Spektakuläres Naturschauspiel in Pamukkale
Spektakuläres Naturschauspiel in Pamukkale

7. Tag: Auch heute, am letzten Tag, geht es wieder in die spektakulären Höhen des Taurusgebirges. Nachdem wir in Demre die Hauptstraße gekreuzt haben, geht es auf kleinen und engen Straßen immer weiter nach oben. In Elmali genießen wir unsere Teepause. Immer wieder wandern unsere Blicke auf die über 3000 Meter hohen Beydaglari.

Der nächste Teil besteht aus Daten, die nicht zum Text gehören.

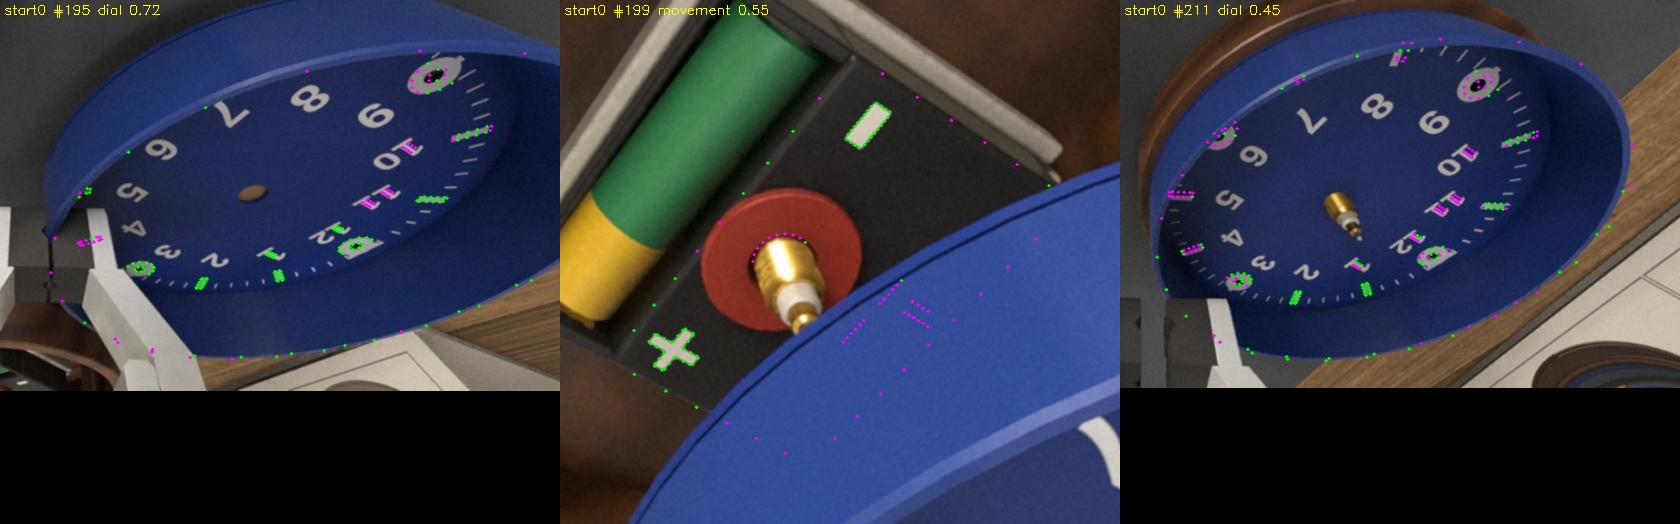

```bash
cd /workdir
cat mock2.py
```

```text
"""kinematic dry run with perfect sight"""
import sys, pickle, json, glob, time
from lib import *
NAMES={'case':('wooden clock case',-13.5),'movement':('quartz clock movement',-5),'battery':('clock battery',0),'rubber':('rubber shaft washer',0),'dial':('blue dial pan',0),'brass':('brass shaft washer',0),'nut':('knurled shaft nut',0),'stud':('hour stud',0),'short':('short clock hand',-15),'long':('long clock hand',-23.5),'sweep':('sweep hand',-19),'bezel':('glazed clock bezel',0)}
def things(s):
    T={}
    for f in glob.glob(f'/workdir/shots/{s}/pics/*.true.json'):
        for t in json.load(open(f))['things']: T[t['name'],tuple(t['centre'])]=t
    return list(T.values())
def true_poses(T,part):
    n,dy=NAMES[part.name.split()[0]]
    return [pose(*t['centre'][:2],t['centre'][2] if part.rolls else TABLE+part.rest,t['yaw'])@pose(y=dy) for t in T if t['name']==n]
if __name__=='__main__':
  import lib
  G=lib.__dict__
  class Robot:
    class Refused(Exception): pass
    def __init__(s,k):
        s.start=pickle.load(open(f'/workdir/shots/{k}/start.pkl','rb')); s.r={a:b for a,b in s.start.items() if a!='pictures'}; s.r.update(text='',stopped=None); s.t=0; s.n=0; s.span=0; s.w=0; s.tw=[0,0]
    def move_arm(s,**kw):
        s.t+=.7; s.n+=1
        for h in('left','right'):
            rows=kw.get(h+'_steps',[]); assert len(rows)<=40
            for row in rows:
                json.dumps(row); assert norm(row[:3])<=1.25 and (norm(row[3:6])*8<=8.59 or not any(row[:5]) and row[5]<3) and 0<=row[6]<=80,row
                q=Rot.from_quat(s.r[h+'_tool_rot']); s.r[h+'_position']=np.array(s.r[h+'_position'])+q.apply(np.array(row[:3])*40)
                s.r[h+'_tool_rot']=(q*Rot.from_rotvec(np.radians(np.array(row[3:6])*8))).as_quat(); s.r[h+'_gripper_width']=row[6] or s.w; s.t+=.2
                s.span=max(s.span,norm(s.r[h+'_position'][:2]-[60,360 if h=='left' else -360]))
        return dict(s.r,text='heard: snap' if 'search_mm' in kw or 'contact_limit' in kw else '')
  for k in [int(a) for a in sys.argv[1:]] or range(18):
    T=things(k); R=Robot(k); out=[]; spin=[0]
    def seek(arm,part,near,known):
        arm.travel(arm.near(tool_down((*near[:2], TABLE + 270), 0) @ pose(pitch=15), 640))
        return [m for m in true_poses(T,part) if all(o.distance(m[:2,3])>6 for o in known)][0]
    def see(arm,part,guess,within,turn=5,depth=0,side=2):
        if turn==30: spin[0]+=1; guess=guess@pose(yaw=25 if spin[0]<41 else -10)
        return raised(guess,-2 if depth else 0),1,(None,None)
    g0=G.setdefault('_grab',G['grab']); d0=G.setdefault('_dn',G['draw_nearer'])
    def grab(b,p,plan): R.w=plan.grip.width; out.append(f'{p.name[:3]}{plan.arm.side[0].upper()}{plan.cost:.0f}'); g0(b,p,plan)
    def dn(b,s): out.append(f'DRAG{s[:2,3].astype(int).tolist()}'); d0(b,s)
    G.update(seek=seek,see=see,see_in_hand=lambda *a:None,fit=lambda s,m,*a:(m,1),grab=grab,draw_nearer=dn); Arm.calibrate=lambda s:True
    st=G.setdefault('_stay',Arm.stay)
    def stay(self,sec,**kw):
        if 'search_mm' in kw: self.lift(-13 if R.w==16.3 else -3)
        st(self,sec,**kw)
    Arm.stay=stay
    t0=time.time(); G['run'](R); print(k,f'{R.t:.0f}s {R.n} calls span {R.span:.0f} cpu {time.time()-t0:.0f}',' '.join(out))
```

In Korkuteli machen wir unsere Mittagspause. Nun geht es auf kleinen, sehr kurvigen Sträßchen weiter bis Saklikent, dem Windersportort von Antalya. Wenig später durchstreifen wir den Termessos Nationalpark, und nach weiteren gefühlten tausend Kurven können wir sie schon sehen, die Mittelmeermetropole Antalya mit ihren 1,5 Millionen Einwohnern. Nachdem wir bei unserem Vermieter angekommen sind, genehmigen wir uns ein paar kühle Willkommensbiere und freuen uns erneut auf den kulinarischen Genuss unserer Köstlichkeiten aus 1001 Nacht. Tageskilometer: ca. 230

8. Tag: Nach dem Frühstück geht es mit dem einen Teil der Teilnehmer zum Flughafen von Antalya und dann wieder zurück nach Deutschland. Der andere Teil freut sich auf einen Cluburlaub in Belek oder Side.